Klarna, meaning 'clear', believes its password-free service which enables 'one-click' impulse shopping and immediate payments for merchants, will be key to attracting new customers and retailers in the fiercely competitive U.S. market where it launched in September.

Users don't have to create an account or type in credit card details when checking out in an online store using Klarna, entering instead as little as an email address and zip code to settle the bill while having the option of paying Klarna later, as with a normal credit card.

Klarna runs a quick check using its algorithms and data it has built up over a decade and then, if approved, pays merchants instantly and bills customers for settlement later.

The company had a $2.25 billion valuation at the end of last year, after Swedish insurer Skandia bought a 1 percent stake for 200 million crowns ($23 million), and already handles 10 percent of all online transactions in Europe. In Sweden it now processes 40 percent of all online purchases.

Klarna investors include the founders, Sequoia Capital, Skype founder Niklas Zennstrom's Atomico, General Atlantic, DST, Wellington Management CO and Wellcome Trust. Michael Moritz, a Sequoia Capital partner whose milestone investments include Google and PayPal, is also on its board of directors.

Disclosing 2015 figures for the first time, Siemiatkowski said Klarna generated 2.8 billion Swedish crowns ($331 million) in revenues last year, up from 2.2 billion crowns ($260 million) in 2014, thanks to strong sales in the Nordics and its German-speaking markets.

He said the company's profitability was "very, very good", but declined to quantify.

Though it is already present in 18 national markets across Europe, the big prize is now the United States, where online retail sales are seen growing 10 percent annually, reaching $480 billion by 2019, according to Forrester Research.

Siemiatkowski says Klarna's U.S. business will start impacting growth more substantially late this year, or in 2017.

"It will take some time for it to catch up with the rest of the company," he said, adding that new customers in German-speaking countries and the Nordics will drive the growth again this year.

The payments firm has no shortage of rivals.

PayPal moved into providing credit in 2008 when it acquired Bill Me Later, which was rebranded as PayPal Credit two years ago. PayPal Credit is small relative to PayPal's overall business but increased its total payments volume by 27 percent in 2015 to $6 billion.

Mobile wallets like Apple Pay, Samsung Pay and Google Wallet and start-ups like Stripe and Square are also vying for a share of the market and analysts say it will be a tough but not impossible feat for Klarna, with 1,400 employees, to crack the U.S. market.

"I don't think Klarna is completely unique, but has a unique combination of things. No one has really put them all together in the same way," said Jacob Morgan, senior analyst at Forrester.

"Klarna has the edge on the credit and behavior scoring - that's one thing that sets them apart, plus they pay the merchant immediately."

Marc Niederkorn, a director at McKinsey & Co, agrees that paying merchants quickly will be key for any competitor.

"As soon as you are talking credit card, you're going to have to wait," he said. "Getting money in five seconds is a value proposition because it cuts working capital."

Not everything has been easy, however.

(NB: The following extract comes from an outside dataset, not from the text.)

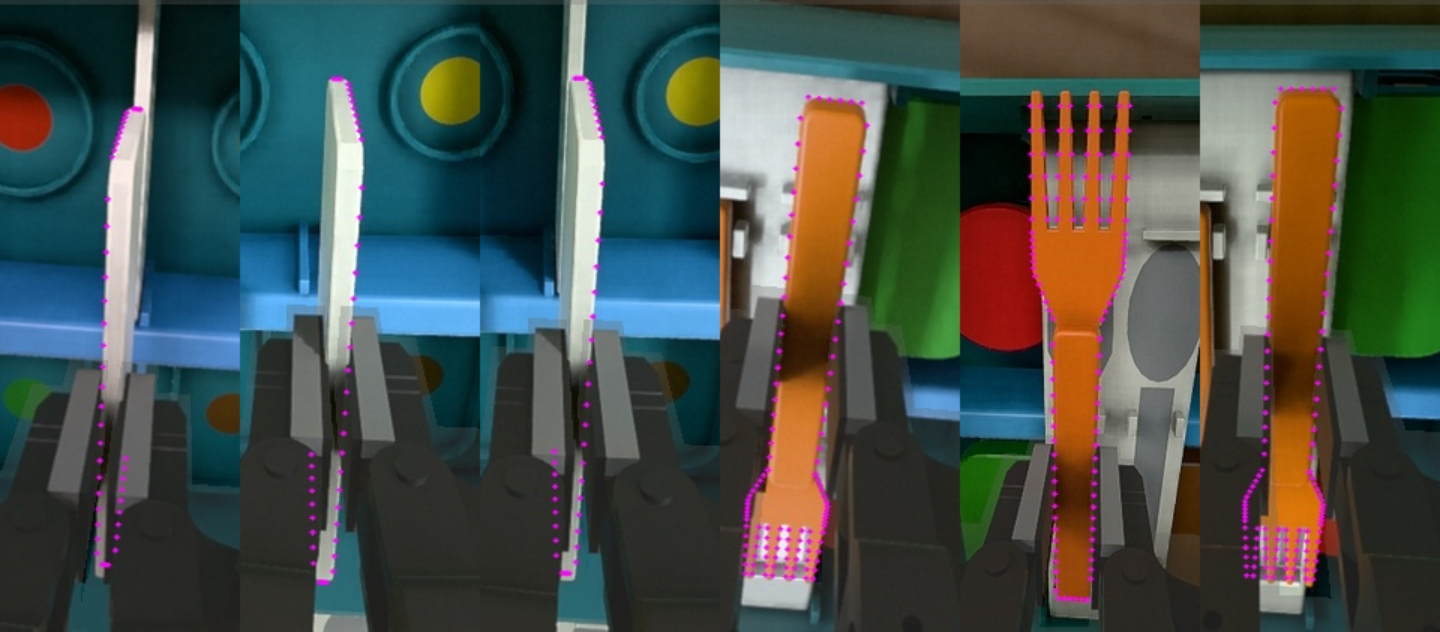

This month, Klarna lost its product chief to an internet bank after less than two years and has been accused in Swedish media of better serving the interests of merchants than shoppers.

Siemiatkowski said the company was well aware that having started out as a business aimed at helping merchants attract customers and handle payments it now needed to concentrate on helping customers pay.

"The history is that the company was very B2b and consumers were an afterthought," he said.

"In the last two to three years we started realising that and started shifting. I had not been happy with the pace of that shift but am very confident with how fast we are moving now."